Users (and the agentic agents working on their behalf) will no longer tolerate:
- Slow websites
- Confusing navigation
- Content that isn’t authoritative
- Poor mobile experiences
- Generic brand messaging
- Sites with broken forms or unclear CTAs
AI tools surface the best experiences, not all experiences.
This means:
- Strong websites become more valuable
- Weak websites disappear from the buyer journey entirely
Businesses and marketers who treat their website as an operational system will have a competitive advantage.
Teams that keep patching an outdated site may not notice the slow loss of visibility, trust, and pipeline until it reaches critical mass.

AI rewards clarity, speed, and authority, and ruthlessly filters out everything else. 2026 will be the year AI becomes the great filter of digital experiences.
What This Means for Marketing Leaders in 2026
Here’s what this means for your team, regardless of which platform or partners you use.

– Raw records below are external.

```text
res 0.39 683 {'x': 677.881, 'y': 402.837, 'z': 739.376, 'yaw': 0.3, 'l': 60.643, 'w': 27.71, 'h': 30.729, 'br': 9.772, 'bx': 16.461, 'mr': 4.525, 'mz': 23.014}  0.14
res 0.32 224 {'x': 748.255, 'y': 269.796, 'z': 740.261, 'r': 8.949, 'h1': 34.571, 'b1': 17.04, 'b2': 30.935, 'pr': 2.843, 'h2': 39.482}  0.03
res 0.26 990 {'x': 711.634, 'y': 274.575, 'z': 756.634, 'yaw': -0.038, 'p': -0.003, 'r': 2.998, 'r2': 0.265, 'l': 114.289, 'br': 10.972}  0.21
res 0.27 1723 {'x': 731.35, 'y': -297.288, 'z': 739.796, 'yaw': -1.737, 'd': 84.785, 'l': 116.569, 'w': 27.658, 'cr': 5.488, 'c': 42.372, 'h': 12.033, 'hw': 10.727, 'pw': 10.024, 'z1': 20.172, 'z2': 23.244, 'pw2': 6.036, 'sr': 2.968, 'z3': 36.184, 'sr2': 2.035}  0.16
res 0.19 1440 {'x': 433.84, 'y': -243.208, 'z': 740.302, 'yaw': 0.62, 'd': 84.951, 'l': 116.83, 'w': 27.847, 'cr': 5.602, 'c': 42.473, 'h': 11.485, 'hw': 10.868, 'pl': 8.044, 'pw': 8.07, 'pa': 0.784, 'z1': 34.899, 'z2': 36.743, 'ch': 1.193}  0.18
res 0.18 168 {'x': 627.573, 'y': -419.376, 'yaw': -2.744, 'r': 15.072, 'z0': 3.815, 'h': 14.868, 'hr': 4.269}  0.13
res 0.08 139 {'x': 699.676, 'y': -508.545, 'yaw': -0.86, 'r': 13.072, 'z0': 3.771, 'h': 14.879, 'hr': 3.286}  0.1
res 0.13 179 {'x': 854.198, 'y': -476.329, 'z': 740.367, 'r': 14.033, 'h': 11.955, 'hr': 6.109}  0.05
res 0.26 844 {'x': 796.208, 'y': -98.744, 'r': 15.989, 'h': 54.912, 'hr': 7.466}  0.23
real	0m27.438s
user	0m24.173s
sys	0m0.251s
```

✔ You need a website built for performance, UX, and conversion
✔ You need a CMS your team can actually use
✔ You need the technical foundation IT trusts
✔ You need clarity, speed, and proof of ROI
✔ You need momentum that’s fast, measurable, repeatable
All of these trends point to the same reality:
Your website is now the most measurable, most adaptable, and most business-critical part of your marketing strategy.
The teams that invest early will ride a wave of compounding gains. The teams who wait may find it harder to stay visible and influential in the buyer journey, not because of competitors, but because the expectations of modern users and AI-driven discovery continue to rise.